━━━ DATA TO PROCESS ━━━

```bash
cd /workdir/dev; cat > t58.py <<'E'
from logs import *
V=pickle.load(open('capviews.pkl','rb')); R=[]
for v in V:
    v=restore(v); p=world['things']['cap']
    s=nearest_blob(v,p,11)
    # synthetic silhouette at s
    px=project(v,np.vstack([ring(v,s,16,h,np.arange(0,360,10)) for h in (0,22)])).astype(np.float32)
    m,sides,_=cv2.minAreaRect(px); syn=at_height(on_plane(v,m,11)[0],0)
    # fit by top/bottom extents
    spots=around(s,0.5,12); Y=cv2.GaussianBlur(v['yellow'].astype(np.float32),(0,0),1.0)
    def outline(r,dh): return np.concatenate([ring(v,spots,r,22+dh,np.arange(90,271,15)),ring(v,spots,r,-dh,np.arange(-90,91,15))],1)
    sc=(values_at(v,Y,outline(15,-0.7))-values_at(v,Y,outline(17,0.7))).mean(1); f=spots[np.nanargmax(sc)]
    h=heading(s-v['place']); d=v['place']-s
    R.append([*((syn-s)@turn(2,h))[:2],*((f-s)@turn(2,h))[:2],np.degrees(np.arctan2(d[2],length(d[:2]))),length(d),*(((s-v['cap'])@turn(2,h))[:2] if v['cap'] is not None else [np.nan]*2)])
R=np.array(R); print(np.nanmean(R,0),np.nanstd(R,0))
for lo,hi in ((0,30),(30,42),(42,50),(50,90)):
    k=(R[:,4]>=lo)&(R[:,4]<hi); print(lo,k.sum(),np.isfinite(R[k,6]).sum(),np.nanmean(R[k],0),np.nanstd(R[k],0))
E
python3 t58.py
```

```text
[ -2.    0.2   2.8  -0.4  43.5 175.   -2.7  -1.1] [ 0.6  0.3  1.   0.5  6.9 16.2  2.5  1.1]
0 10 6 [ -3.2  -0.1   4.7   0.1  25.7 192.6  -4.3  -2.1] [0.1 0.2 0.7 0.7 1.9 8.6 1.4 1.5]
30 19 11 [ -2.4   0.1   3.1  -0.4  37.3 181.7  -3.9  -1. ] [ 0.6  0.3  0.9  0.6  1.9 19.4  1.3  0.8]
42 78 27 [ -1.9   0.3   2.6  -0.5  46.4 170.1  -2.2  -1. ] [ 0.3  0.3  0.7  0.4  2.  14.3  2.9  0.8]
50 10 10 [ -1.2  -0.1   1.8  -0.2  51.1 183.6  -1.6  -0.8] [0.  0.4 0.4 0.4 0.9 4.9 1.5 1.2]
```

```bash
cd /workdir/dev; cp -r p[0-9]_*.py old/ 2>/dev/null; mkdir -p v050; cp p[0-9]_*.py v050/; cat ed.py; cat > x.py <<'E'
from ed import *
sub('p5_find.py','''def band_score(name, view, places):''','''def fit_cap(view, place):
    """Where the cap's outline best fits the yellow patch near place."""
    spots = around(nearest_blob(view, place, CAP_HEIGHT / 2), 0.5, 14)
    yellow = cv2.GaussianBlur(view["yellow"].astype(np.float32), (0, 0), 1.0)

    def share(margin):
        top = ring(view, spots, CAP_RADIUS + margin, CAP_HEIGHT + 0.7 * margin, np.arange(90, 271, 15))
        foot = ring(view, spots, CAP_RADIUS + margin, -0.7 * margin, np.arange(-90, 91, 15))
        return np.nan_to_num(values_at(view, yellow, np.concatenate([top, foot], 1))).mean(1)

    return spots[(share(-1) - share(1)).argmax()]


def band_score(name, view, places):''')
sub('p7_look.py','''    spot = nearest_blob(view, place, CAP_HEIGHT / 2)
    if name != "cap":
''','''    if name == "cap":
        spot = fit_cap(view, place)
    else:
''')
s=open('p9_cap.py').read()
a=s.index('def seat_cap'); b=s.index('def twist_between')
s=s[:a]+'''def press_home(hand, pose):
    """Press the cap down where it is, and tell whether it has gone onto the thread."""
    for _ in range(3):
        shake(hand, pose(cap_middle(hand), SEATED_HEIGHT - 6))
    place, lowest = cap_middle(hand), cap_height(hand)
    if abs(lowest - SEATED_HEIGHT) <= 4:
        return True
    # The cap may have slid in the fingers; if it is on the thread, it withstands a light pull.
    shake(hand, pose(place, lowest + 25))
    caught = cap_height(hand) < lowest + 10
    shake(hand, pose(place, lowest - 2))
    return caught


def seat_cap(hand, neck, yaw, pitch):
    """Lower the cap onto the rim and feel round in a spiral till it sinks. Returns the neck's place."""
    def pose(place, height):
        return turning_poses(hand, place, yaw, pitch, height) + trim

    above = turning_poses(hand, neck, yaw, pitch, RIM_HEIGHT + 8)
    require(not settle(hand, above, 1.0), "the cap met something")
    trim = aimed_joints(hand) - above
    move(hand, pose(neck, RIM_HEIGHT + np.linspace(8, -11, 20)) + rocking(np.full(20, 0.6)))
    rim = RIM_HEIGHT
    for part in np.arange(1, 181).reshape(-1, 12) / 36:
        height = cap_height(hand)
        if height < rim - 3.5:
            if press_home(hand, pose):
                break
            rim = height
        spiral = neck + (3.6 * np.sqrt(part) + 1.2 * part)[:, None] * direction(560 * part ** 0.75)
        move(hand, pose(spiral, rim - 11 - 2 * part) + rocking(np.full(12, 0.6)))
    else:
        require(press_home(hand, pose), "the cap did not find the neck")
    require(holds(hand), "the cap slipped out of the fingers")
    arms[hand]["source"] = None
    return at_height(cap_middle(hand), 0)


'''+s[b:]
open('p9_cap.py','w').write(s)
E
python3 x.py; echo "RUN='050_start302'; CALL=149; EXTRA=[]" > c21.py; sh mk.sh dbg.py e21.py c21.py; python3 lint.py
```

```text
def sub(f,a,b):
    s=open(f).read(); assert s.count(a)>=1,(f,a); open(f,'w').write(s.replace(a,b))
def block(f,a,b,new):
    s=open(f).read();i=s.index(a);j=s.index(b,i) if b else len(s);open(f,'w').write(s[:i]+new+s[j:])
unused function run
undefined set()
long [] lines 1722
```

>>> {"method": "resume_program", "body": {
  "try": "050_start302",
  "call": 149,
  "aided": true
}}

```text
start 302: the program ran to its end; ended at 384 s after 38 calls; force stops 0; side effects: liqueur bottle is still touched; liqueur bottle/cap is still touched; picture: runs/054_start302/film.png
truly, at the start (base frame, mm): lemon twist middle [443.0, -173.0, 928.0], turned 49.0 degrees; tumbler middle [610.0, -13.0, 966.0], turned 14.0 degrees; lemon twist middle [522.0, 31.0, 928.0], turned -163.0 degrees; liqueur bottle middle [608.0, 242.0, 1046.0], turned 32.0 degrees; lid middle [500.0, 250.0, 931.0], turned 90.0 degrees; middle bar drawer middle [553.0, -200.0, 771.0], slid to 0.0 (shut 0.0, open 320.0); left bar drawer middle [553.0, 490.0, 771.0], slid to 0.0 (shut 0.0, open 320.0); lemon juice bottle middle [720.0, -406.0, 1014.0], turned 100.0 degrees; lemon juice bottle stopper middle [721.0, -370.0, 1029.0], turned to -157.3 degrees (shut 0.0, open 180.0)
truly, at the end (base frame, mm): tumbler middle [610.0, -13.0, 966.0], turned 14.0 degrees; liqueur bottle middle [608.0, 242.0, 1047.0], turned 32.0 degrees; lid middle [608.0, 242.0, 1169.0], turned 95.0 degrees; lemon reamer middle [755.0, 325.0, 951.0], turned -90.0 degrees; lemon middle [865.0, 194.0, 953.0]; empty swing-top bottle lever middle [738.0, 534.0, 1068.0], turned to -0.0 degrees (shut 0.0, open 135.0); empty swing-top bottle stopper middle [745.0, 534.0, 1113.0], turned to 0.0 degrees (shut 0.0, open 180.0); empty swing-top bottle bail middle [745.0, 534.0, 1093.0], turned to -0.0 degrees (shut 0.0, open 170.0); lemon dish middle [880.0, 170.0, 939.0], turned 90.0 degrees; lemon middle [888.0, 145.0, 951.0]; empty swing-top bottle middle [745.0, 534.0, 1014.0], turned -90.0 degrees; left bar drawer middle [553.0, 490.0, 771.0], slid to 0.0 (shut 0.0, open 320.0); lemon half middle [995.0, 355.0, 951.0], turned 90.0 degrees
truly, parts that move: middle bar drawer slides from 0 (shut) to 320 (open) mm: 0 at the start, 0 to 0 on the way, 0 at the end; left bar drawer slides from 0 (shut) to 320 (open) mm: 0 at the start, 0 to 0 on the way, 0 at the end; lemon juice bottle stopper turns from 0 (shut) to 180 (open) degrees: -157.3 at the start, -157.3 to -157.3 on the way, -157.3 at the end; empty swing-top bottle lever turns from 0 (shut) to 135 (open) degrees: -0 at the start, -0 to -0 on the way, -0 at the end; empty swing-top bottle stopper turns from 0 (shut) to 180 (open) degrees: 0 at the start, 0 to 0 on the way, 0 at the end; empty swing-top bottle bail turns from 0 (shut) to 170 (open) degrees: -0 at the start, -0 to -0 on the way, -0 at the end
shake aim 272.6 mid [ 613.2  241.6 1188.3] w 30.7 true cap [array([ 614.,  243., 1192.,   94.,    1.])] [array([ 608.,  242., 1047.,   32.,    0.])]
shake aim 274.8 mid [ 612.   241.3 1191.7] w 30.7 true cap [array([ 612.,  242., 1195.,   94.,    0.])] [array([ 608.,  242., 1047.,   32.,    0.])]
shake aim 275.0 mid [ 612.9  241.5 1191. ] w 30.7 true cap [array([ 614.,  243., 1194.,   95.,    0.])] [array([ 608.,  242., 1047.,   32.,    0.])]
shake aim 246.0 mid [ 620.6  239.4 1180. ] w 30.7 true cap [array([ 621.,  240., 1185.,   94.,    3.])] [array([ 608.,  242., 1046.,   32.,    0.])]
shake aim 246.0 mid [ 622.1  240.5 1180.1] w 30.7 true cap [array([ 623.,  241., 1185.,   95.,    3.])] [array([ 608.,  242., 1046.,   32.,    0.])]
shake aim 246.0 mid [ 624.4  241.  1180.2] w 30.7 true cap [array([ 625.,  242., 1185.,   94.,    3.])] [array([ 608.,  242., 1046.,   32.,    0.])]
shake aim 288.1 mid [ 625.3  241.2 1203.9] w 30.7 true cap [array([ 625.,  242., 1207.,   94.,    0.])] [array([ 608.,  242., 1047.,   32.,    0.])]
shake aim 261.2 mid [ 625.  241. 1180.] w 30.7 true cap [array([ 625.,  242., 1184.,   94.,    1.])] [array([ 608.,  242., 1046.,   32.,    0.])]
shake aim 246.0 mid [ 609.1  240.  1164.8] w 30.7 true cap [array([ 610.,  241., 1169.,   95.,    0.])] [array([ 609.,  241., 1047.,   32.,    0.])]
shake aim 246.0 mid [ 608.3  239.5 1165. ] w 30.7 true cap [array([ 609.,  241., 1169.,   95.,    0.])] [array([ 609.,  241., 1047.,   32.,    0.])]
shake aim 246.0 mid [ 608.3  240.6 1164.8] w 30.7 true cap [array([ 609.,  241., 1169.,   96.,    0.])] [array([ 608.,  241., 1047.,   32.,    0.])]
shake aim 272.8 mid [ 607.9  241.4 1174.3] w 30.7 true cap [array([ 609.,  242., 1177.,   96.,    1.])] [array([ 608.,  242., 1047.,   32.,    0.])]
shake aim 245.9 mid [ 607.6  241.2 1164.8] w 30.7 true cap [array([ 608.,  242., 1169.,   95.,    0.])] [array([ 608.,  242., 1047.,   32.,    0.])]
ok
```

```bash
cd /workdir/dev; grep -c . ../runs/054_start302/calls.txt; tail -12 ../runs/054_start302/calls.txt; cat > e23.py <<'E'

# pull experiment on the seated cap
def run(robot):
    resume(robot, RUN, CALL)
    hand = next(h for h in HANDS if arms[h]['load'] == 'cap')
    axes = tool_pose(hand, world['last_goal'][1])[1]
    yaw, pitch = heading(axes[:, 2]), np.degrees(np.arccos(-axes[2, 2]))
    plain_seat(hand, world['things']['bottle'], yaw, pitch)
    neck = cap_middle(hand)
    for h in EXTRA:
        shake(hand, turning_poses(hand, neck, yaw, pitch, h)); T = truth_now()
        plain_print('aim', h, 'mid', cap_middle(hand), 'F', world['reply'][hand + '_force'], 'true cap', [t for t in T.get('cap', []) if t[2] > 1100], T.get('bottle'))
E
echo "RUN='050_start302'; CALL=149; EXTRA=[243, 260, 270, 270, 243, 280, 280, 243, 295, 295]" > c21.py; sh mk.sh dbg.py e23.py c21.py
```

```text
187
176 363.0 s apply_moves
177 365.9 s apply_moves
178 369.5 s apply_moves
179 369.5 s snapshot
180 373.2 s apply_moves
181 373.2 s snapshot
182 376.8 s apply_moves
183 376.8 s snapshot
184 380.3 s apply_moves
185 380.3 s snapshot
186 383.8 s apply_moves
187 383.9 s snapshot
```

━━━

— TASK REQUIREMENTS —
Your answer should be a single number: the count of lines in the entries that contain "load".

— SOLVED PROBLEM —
2